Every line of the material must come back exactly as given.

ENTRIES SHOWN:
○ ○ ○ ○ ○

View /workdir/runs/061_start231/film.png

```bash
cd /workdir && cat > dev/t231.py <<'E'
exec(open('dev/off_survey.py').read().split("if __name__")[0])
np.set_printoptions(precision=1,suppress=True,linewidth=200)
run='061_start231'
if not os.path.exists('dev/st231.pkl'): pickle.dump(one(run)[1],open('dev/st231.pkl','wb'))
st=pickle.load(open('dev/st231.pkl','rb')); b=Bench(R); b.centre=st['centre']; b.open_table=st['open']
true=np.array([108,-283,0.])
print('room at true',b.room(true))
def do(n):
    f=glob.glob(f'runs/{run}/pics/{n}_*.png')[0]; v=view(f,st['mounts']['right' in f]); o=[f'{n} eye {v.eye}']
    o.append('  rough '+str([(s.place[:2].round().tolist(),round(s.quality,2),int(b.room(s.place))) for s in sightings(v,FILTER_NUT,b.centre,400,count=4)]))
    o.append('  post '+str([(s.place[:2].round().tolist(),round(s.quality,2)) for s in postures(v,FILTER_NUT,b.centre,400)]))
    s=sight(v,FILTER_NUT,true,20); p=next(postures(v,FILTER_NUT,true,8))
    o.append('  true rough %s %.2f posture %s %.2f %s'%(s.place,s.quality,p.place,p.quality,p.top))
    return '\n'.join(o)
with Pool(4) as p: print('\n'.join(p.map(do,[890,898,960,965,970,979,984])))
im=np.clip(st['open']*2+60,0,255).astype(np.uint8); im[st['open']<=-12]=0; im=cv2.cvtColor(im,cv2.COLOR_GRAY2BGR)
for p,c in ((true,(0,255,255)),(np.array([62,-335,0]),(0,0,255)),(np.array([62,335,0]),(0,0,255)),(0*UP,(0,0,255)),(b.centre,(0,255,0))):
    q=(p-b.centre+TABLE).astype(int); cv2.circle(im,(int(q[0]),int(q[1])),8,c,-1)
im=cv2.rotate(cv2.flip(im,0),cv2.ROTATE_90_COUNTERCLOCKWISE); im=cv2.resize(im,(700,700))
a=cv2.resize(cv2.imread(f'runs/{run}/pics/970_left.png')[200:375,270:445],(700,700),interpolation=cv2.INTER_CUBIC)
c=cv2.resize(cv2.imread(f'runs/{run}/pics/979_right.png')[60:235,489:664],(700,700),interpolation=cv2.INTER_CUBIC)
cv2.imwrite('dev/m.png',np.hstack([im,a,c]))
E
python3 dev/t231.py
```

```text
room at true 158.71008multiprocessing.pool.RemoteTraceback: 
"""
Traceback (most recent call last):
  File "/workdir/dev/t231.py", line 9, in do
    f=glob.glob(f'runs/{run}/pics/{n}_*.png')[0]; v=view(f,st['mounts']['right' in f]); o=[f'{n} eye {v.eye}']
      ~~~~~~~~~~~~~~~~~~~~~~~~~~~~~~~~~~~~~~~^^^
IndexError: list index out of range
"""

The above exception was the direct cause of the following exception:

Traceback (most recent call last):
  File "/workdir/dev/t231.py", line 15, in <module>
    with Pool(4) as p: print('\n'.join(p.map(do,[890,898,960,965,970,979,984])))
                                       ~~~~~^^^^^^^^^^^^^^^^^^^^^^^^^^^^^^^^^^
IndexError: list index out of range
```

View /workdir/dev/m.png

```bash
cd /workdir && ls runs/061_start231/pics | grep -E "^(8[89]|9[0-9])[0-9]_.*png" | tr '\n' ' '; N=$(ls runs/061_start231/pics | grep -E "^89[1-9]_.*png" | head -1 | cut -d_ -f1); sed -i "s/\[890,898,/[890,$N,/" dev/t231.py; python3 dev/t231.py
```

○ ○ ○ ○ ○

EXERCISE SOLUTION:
View /workdir/runs/061_start231/film.png

```bash
cd /workdir && cat > dev/t231.py <<'E'
exec(open('dev/off_survey.py').read().split("if __name__")[0])
np.set_printoptions(precision=1,suppress=True,linewidth=200)
run='061_start231'
if not os.path.exists('dev/st231.pkl'): pickle.dump(one(run)[1],open('dev/st231.pkl','wb'))
st=pickle.load(open('dev/st231.pkl','rb')); b=Bench(R); b.centre=st['centre']; b.open_table=st['open']
true=np.array([108,-283,0.])
print('room at true',b.room(true))
def do(n):
    f=glob.glob(f'runs/{run}/pics/{n}_*.png')[0]; v=view(f,st['mounts']['right' in f]); o=[f'{n} eye {v.eye}']
    o.append('  rough '+str([(s.place[:2].round().tolist(),round(s.quality,2),int(b.room(s.place))) for s in sightings(v,FILTER_NUT,b.centre,400,count=4)]))
    o.append('  post '+str([(s.place[:2].round().tolist(),round(s.quality,2)) for s in postures(v,FILTER_NUT,b.centre,400)]))
    s=sight(v,FILTER_NUT,true,20); p=next(postures(v,FILTER_NUT,true,8))
    o.append('  true rough %s %.2f posture %s %.2f %s'%(s.place,s.quality,p.place,p.quality,p.top))
    return '\n'.join(o)
with Pool(4) as p: print('\n'.join(p.map(do,[890,898,960,965,970,979,984])))
im=np.clip(st['open']*2+60,0,255).astype(np.uint8); im[st['open']<=-12]=0; im=cv2.cvtColor(im,cv2.COLOR_GRAY2BGR)
for p,c in ((true,(0,255,255)),(np.array([62,-335,0]),(0,0,255)),(np.array([62,335,0]),(0,0,255)),(0*UP,(0,0,255)),(b.centre,(0,255,0))):
    q=(p-b.centre+TABLE).astype(int); cv2.circle(im,(int(q[0]),int(q[1])),8,c,-1)
im=cv2.rotate(cv2.flip(im,0),cv2.ROTATE_90_COUNTERCLOCKWISE); im=cv2.resize(im,(700,700))
a=cv2.resize(cv2.imread(f'runs/{run}/pics/970_left.png')[200:375,270:445],(700,700),interpolation=cv2.INTER_CUBIC)
c=cv2.resize(cv2.imread(f'runs/{run}/pics/979_right.png')[60:235,489:664],(700,700),interpolation=cv2.INTER_CUBIC)
cv2.imwrite('dev/m.png',np.hstack([im,a,c]))
E
python3 dev/t231.py
```

```text
room at true 158.71008multiprocessing.pool.RemoteTraceback: 
"""
Traceback (most recent call last):
  File "/workdir/dev/t231.py", line 9, in do
    f=glob.glob(f'runs/{run}/pics/{n}_*.png')[0]; v=view(f,st['mounts']['right' in f]); o=[f'{n} eye {v.eye}']
      ~~~~~~~~~~~~~~~~~~~~~~~~~~~~~~~~~~~~~~~^^^
IndexError: list index out of range
"""

The above exception was the direct cause of the following exception:

Traceback (most recent call last):
  File "/workdir/dev/t231.py", line 15, in <module>
    with Pool(4) as p: print('\n'.join(p.map(do,[890,898,960,965,970,979,984])))
                                       ~~~~~^^^^^^^^^^^^^^^^^^^^^^^^^^^^^^^^^^
IndexError: list index out of range
```

View /workdir/dev/m.png

```bash
cd /workdir && ls runs/061_start231/pics | grep -E "^(8[89]|9[0-9])[0-9]_.*png" | tr '\n' ' '; N=$(ls runs/061_start231/pics | grep -E "^89[1-9]_.*png" | head -1 | cut -d_ -f1); sed -i "s/\[890,898,/[890,$N,/" dev/t231.py; python3 dev/t231.py
```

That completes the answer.